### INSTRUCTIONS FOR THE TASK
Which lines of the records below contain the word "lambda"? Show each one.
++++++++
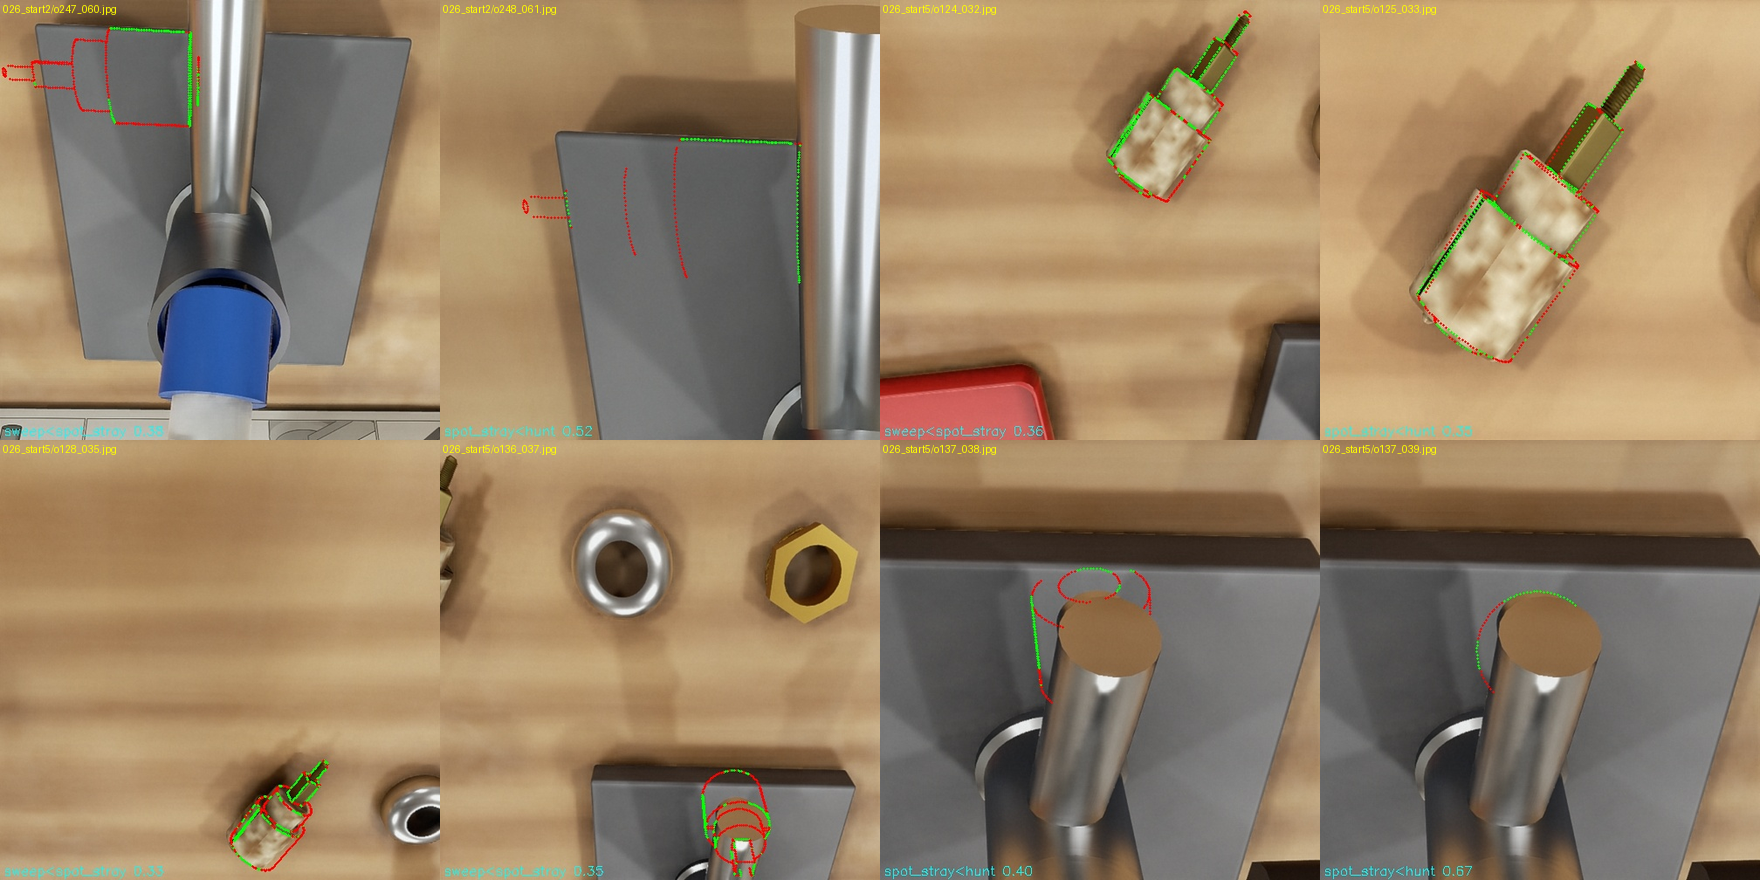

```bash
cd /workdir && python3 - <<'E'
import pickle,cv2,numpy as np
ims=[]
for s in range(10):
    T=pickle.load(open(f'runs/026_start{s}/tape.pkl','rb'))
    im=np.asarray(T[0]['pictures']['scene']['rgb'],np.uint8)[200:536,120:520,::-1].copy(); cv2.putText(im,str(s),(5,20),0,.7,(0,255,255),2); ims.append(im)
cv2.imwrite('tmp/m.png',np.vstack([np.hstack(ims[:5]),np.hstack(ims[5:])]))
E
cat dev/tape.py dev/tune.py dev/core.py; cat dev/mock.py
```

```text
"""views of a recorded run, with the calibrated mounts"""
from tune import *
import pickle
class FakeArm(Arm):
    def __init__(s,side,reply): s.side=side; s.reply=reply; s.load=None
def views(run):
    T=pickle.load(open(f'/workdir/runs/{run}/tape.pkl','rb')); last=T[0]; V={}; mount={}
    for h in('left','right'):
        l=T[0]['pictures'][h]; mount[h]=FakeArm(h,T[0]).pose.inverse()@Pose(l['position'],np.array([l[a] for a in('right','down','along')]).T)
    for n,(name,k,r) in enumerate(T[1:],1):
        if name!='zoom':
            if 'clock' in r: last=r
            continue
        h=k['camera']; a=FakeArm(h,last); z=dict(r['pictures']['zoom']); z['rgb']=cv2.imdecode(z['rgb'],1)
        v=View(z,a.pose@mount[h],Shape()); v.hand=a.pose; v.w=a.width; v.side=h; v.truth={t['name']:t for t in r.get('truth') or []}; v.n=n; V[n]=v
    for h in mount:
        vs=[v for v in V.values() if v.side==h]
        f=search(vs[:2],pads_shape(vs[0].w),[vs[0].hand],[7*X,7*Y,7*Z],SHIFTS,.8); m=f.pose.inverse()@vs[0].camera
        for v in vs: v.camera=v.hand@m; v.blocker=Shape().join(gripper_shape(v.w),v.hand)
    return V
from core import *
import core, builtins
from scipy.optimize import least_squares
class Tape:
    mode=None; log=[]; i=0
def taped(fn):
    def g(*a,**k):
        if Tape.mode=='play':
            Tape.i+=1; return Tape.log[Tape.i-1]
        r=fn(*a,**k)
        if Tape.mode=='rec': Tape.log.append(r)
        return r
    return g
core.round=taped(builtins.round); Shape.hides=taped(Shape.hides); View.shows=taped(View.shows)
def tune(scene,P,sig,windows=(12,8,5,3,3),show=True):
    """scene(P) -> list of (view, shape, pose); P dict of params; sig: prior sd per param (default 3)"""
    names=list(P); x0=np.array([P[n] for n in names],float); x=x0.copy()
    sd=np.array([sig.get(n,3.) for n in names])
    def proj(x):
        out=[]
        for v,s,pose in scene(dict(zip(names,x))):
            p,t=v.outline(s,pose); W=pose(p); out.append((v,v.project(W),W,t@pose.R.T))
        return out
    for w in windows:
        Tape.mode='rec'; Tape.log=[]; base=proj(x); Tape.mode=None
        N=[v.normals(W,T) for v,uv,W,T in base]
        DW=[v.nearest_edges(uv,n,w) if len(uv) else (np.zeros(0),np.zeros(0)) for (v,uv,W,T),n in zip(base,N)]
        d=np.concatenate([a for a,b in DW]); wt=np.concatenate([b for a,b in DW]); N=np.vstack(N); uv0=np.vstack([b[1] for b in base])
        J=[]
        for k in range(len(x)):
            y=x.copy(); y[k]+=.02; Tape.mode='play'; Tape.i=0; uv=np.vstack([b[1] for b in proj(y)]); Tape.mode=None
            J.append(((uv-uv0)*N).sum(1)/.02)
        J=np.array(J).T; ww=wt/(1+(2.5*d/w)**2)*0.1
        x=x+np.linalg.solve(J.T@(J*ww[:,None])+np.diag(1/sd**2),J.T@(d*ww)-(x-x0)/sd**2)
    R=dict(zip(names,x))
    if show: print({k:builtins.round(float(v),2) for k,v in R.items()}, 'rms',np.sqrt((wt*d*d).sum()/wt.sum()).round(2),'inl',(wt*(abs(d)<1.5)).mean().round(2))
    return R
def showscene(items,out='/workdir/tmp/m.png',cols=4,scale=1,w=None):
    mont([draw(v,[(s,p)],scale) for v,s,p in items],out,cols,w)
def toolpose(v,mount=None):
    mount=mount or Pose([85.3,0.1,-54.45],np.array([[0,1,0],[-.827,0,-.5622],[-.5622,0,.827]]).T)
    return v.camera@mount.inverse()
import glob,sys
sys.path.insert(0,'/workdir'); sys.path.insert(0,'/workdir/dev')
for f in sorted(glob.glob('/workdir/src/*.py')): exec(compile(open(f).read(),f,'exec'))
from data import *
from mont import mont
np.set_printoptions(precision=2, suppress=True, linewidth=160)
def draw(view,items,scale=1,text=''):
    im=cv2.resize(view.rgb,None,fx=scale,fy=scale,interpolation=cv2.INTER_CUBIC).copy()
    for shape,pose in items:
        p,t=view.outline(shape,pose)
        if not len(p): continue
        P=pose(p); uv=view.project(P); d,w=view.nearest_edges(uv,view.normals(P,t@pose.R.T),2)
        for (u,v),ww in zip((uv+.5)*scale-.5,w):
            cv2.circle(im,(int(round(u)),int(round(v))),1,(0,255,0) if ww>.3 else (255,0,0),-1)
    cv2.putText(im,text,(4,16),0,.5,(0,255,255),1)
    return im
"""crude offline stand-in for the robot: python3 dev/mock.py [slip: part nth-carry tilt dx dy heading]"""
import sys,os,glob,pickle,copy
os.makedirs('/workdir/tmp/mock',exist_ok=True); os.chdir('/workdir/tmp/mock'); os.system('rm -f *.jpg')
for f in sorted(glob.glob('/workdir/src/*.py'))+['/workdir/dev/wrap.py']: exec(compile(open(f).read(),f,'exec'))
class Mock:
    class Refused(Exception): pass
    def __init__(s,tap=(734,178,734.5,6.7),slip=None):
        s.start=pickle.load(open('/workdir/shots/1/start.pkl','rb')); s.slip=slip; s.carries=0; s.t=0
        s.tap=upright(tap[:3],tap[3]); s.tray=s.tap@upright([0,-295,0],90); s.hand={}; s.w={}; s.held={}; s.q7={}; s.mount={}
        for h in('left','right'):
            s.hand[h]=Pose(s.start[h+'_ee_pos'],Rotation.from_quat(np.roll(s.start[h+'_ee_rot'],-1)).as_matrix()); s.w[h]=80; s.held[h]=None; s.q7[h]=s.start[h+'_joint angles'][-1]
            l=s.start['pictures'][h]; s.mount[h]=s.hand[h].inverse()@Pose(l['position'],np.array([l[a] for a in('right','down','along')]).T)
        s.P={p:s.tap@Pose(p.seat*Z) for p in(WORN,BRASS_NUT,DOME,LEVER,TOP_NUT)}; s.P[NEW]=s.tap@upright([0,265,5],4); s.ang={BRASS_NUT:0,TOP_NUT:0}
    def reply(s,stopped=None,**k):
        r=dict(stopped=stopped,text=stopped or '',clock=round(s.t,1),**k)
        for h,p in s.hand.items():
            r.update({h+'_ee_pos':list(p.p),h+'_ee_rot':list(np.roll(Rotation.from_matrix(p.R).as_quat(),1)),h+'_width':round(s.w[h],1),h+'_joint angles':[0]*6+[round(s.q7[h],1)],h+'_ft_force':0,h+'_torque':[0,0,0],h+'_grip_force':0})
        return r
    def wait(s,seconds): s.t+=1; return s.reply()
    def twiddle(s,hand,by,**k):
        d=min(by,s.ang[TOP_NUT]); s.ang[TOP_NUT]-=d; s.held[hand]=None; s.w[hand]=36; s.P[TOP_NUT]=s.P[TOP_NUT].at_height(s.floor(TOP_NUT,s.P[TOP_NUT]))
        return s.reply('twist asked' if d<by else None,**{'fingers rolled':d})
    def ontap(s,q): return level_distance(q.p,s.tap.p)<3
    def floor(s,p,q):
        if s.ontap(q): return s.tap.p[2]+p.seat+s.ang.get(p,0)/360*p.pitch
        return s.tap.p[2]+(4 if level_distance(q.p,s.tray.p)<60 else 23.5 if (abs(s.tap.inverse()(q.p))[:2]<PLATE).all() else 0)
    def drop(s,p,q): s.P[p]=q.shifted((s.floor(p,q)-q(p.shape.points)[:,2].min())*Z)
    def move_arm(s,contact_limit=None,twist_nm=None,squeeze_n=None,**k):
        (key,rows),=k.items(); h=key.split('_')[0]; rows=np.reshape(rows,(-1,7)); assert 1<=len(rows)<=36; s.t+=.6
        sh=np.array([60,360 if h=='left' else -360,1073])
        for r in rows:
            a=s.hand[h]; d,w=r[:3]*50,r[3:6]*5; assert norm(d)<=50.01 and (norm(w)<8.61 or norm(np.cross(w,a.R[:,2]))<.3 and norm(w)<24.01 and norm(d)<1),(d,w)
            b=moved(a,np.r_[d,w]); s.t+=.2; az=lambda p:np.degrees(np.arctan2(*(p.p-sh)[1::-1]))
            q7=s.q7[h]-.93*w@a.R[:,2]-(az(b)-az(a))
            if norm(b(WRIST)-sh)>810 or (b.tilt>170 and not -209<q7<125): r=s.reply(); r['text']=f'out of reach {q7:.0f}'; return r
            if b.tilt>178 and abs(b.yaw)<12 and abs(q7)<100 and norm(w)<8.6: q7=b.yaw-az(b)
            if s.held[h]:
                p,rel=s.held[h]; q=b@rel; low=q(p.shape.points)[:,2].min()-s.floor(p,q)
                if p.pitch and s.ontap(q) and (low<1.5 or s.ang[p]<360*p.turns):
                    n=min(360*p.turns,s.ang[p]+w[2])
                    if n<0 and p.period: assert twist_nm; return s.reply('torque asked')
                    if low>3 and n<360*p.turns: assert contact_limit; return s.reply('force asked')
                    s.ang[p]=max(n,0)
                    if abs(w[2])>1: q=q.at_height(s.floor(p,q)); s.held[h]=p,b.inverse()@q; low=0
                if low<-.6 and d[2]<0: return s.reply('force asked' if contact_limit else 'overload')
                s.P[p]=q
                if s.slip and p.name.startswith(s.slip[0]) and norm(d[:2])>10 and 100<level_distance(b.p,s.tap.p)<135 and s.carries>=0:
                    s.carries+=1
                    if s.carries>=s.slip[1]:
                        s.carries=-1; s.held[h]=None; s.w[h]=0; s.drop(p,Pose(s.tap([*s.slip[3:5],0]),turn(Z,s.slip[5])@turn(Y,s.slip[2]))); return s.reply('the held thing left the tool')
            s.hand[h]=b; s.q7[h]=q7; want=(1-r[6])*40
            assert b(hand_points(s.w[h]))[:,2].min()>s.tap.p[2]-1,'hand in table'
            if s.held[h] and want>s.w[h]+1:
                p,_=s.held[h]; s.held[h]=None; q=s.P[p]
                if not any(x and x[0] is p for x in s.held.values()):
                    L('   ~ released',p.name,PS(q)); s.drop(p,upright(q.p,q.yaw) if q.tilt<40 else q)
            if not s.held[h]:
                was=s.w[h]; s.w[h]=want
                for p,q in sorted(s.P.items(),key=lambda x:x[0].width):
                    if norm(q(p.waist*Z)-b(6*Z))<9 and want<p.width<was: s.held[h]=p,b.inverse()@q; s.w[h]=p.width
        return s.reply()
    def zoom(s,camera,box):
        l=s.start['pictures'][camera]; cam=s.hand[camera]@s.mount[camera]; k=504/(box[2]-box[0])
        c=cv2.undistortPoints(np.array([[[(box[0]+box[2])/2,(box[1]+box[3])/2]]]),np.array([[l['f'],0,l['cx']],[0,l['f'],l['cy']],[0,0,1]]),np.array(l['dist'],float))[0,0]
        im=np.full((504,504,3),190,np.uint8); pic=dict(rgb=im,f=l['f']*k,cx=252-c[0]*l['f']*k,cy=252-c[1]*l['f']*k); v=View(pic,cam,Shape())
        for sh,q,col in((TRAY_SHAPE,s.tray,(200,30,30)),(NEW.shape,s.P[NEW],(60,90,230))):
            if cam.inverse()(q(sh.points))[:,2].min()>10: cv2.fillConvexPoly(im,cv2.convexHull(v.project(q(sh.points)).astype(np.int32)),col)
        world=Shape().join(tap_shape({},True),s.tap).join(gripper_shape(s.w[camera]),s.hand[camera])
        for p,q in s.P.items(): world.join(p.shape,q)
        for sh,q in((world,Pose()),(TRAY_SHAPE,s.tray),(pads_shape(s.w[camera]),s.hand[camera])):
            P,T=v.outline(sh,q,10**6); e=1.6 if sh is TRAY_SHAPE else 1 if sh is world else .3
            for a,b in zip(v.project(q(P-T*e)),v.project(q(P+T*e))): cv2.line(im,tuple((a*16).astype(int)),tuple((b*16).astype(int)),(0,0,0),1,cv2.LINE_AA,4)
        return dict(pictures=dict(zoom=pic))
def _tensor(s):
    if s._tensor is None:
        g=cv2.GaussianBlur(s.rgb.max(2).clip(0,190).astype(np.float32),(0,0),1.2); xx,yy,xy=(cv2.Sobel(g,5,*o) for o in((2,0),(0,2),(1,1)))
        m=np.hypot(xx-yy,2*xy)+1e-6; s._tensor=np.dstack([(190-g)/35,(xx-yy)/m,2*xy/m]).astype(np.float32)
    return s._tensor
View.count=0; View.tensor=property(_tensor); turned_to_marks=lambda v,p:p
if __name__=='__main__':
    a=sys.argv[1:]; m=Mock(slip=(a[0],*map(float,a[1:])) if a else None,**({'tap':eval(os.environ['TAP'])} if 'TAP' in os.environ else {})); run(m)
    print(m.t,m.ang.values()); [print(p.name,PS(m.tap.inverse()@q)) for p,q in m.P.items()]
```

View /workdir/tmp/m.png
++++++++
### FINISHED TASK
            b=moved(a,np.r_[d,w]); s.t+=.2; az=lambda p:np.degrees(np.arctan2(*(p.p-sh)[1::-1]))
                for p,q in sorted(s.P.items(),key=lambda x:x[0].width):
View.count=0; View.tensor=property(_tensor); turned_to_marks=lambda v,p:p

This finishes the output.